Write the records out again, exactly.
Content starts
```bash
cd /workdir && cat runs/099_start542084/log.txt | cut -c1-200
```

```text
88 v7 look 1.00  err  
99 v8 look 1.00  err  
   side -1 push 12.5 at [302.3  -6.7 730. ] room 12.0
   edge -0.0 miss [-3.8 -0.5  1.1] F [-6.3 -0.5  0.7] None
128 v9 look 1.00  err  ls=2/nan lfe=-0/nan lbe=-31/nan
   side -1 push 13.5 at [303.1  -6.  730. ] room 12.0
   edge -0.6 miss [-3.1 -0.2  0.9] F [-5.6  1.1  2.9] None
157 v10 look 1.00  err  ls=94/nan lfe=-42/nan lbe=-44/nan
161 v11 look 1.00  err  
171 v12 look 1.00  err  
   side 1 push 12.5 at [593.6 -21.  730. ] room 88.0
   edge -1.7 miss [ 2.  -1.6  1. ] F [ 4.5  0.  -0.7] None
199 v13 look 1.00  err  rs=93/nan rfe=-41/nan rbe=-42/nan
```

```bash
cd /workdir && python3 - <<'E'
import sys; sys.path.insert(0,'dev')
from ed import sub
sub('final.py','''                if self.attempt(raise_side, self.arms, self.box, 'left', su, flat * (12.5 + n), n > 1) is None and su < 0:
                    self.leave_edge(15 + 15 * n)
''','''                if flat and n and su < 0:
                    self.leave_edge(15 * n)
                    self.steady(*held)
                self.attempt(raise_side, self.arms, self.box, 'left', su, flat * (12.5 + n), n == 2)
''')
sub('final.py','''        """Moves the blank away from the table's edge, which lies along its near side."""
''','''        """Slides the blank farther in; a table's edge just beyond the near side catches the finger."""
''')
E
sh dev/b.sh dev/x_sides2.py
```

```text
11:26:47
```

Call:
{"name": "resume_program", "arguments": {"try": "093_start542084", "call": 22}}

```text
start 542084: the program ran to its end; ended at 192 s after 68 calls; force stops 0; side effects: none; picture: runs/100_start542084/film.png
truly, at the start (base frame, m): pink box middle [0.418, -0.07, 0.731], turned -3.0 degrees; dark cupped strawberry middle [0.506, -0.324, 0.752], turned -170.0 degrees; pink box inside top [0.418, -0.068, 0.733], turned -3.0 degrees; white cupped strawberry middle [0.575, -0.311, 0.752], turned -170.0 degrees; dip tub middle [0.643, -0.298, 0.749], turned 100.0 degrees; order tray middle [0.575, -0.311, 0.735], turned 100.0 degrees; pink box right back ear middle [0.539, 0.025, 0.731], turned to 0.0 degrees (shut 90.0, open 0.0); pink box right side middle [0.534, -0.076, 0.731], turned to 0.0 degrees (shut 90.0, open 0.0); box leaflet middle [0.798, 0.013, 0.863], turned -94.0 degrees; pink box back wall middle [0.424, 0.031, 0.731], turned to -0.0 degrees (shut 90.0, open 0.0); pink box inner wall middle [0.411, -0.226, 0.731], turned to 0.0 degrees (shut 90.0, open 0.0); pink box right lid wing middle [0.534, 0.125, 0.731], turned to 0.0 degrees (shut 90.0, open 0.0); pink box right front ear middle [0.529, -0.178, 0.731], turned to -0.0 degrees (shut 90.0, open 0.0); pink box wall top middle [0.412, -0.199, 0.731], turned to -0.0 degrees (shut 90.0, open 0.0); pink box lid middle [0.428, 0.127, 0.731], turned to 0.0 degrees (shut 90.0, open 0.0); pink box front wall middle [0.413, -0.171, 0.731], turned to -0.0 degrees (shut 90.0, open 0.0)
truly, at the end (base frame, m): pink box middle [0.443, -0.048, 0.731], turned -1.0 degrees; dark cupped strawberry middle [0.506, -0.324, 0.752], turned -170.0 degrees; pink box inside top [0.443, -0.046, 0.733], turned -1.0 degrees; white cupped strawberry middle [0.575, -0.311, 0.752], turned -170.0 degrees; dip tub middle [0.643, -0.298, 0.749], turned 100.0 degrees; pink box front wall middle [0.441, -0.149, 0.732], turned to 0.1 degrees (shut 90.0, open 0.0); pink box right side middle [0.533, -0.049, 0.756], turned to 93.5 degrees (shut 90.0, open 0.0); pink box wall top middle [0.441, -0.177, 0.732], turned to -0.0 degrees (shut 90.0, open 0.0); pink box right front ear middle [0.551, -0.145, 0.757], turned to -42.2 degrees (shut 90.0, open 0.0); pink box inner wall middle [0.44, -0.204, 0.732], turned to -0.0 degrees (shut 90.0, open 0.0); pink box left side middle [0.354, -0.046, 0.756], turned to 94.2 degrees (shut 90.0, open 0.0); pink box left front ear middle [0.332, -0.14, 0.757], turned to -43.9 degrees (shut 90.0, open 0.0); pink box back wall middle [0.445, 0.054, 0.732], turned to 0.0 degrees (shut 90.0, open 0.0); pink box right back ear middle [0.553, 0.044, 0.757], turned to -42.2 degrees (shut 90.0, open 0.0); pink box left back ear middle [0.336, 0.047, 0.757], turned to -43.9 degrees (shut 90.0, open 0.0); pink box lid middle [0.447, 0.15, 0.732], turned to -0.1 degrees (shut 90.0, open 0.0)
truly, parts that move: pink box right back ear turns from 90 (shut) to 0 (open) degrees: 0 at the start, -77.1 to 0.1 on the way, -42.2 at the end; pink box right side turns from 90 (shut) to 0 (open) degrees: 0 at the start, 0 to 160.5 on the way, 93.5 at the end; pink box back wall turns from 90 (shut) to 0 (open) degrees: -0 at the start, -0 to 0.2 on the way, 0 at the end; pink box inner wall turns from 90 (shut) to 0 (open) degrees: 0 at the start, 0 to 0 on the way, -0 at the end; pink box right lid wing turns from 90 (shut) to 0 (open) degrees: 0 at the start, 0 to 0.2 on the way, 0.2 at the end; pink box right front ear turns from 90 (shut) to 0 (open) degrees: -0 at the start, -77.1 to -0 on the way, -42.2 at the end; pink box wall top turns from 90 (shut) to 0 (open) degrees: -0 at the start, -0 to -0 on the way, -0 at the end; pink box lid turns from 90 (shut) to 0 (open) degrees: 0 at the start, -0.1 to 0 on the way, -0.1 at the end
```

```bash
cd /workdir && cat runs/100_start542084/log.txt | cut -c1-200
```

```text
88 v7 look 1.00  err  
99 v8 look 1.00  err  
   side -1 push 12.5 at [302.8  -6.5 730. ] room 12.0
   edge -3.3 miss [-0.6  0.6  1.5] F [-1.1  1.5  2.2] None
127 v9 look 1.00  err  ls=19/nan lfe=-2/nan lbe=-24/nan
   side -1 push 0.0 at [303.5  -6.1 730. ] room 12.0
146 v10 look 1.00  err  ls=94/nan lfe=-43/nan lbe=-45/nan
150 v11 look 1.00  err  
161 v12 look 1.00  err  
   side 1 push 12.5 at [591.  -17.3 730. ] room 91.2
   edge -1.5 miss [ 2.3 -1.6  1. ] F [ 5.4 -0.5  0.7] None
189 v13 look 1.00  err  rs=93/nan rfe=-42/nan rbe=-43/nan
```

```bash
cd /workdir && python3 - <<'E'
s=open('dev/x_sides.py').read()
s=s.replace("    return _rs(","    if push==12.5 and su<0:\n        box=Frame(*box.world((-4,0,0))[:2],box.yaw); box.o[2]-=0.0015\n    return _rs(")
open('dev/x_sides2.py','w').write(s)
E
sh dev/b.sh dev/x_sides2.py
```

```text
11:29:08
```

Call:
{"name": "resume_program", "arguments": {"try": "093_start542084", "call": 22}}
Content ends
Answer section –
```bash
cd /workdir && cat runs/099_start542084/log.txt | cut -c1-200
```

```text
88 v7 look 1.00  err  
99 v8 look 1.00  err  
   side -1 push 12.5 at [302.3  -6.7 730. ] room 12.0
   edge -0.0 miss [-3.8 -0.5  1.1] F [-6.3 -0.5  0.7] None
128 v9 look 1.00  err  ls=2/nan lfe=-0/nan lbe=-31/nan
   side -1 push 13.5 at [303.1  -6.  730. ] room 12.0
   edge -0.6 miss [-3.1 -0.2  0.9] F [-5.6  1.1  2.9] None
157 v10 look 1.00  err  ls=94/nan lfe=-42/nan lbe=-44/nan
161 v11 look 1.00  err  
171 v12 look 1.00  err  
   side 1 push 12.5 at [593.6 -21.  730. ] room 88.0
   edge -1.7 miss [ 2.  -1.6  1. ] F [ 4.5  0.  -0.7] None
199 v13 look 1.00  err  rs=93/nan rfe=-41/nan rbe=-42/nan
```

```bash
cd /workdir && python3 - <<'E'
import sys; sys.path.insert(0,'dev')
from ed import sub
sub('final.py','''                if self.attempt(raise_side, self.arms, self.box, 'left', su, flat * (12.5 + n), n > 1) is None and su < 0:
                    self.leave_edge(15 + 15 * n)
''','''                if flat and n and su < 0:
                    self.leave_edge(15 * n)
                    self.steady(*held)
                self.attempt(raise_side, self.arms, self.box, 'left', su, flat * (12.5 + n), n == 2)
''')
sub('final.py','''        """Moves the blank away from the table's edge, which lies along its near side."""
''','''        """Slides the blank farther in; a table's edge just beyond the near side catches the finger."""
''')
E
sh dev/b.sh dev/x_sides2.py
```

```text
11:26:47
```

Call:
{"name": "resume_program", "arguments": {"try": "093_start542084", "call": 22}}

```text
start 542084: the program ran to its end; ended at 192 s after 68 calls; force stops 0; side effects: none; picture: runs/100_start542084/film.png
truly, at the start (base frame, m): pink box middle [0.418, -0.07, 0.731], turned -3.0 degrees; dark cupped strawberry middle [0.506, -0.324, 0.752], turned -170.0 degrees; pink box inside top [0.418, -0.068, 0.733], turned -3.0 degrees; white cupped strawberry middle [0.575, -0.311, 0.752], turned -170.0 degrees; dip tub middle [0.643, -0.298, 0.749], turned 100.0 degrees; order tray middle [0.575, -0.311, 0.735], turned 100.0 degrees; pink box right back ear middle [0.539, 0.025, 0.731], turned to 0.0 degrees (shut 90.0, open 0.0); pink box right side middle [0.534, -0.076, 0.731], turned to 0.0 degrees (shut 90.0, open 0.0); box leaflet middle [0.798, 0.013, 0.863], turned -94.0 degrees; pink box back wall middle [0.424, 0.031, 0.731], turned to -0.0 degrees (shut 90.0, open 0.0); pink box inner wall middle [0.411, -0.226, 0.731], turned to 0.0 degrees (shut 90.0, open 0.0); pink box right lid wing middle [0.534, 0.125, 0.731], turned to 0.0 degrees (shut 90.0, open 0.0); pink box right front ear middle [0.529, -0.178, 0.731], turned to -0.0 degrees (shut 90.0, open 0.0); pink box wall top middle [0.412, -0.199, 0.731], turned to -0.0 degrees (shut 90.0, open 0.0); pink box lid middle [0.428, 0.127, 0.731], turned to 0.0 degrees (shut 90.0, open 0.0); pink box front wall middle [0.413, -0.171, 0.731], turned to -0.0 degrees (shut 90.0, open 0.0)
truly, at the end (base frame, m): pink box middle [0.443, -0.048, 0.731], turned -1.0 degrees; dark cupped strawberry middle [0.506, -0.324, 0.752], turned -170.0 degrees; pink box inside top [0.443, -0.046, 0.733], turned -1.0 degrees; white cupped strawberry middle [0.575, -0.311, 0.752], turned -170.0 degrees; dip tub middle [0.643, -0.298, 0.749], turned 100.0 degrees; pink box front wall middle [0.441, -0.149, 0.732], turned to 0.1 degrees (shut 90.0, open 0.0); pink box right side middle [0.533, -0.049, 0.756], turned to 93.5 degrees (shut 90.0, open 0.0); pink box wall top middle [0.441, -0.177, 0.732], turned to -0.0 degrees (shut 90.0, open 0.0); pink box right front ear middle [0.551, -0.145, 0.757], turned to -42.2 degrees (shut 90.0, open 0.0); pink box inner wall middle [0.44, -0.204, 0.732], turned to -0.0 degrees (shut 90.0, open 0.0); pink box left side middle [0.354, -0.046, 0.756], turned to 94.2 degrees (shut 90.0, open 0.0); pink box left front ear middle [0.332, -0.14, 0.757], turned to -43.9 degrees (shut 90.0, open 0.0); pink box back wall middle [0.445, 0.054, 0.732], turned to 0.0 degrees (shut 90.0, open 0.0); pink box right back ear middle [0.553, 0.044, 0.757], turned to -42.2 degrees (shut 90.0, open 0.0); pink box left back ear middle [0.336, 0.047, 0.757], turned to -43.9 degrees (shut 90.0, open 0.0); pink box lid middle [0.447, 0.15, 0.732], turned to -0.1 degrees (shut 90.0, open 0.0)
truly, parts that move: pink box right back ear turns from 90 (shut) to 0 (open) degrees: 0 at the start, -77.1 to 0.1 on the way, -42.2 at the end; pink box right side turns from 90 (shut) to 0 (open) degrees: 0 at the start, 0 to 160.5 on the way, 93.5 at the end; pink box back wall turns from 90 (shut) to 0 (open) degrees: -0 at the start, -0 to 0.2 on the way, 0 at the end; pink box inner wall turns from 90 (shut) to 0 (open) degrees: 0 at the start, 0 to 0 on the way, -0 at the end; pink box right lid wing turns from 90 (shut) to 0 (open) degrees: 0 at the start, 0 to 0.2 on the way, 0.2 at the end; pink box right front ear turns from 90 (shut) to 0 (open) degrees: -0 at the start, -77.1 to -0 on the way, -42.2 at the end; pink box wall top turns from 90 (shut) to 0 (open) degrees: -0 at the start, -0 to -0 on the way, -0 at the end; pink box lid turns from 90 (shut) to 0 (open) degrees: 0 at the start, -0.1 to 0 on the way, -0.1 at the end
```

```bash
cd /workdir && cat runs/100_start542084/log.txt | cut -c1-200
```

```text
88 v7 look 1.00  err  
99 v8 look 1.00  err  
   side -1 push 12.5 at [302.8  -6.5 730. ] room 12.0
   edge -3.3 miss [-0.6  0.6  1.5] F [-1.1  1.5  2.2] None
127 v9 look 1.00  err  ls=19/nan lfe=-2/nan lbe=-24/nan
   side -1 push 0.0 at [303.5  -6.1 730. ] room 12.0
146 v10 look 1.00  err  ls=94/nan lfe=-43/nan lbe=-45/nan
150 v11 look 1.00  err  
161 v12 look 1.00  err  
   side 1 push 12.5 at [591.  -17.3 730. ] room 91.2
   edge -1.5 miss [ 2.3 -1.6  1. ] F [ 5.4 -0.5  0.7] None
189 v13 look 1.00  err  rs=93/nan rfe=-42/nan rbe=-43/nan
```

```bash
cd /workdir && python3 - <<'E'
s=open('dev/x_sides.py').read()
s=s.replace("    return _rs(","    if push==12.5 and su<0:\n        box=Frame(*box.world((-4,0,0))[:2],box.yaw); box.o[2]-=0.0015\n    return _rs(")
open('dev/x_sides2.py','w').write(s)
E
sh dev/b.sh dev/x_sides2.py
```

```text
11:29:08
```

Call:
{"name": "resume_program", "arguments": {"try": "093_start542084", "call": 22}}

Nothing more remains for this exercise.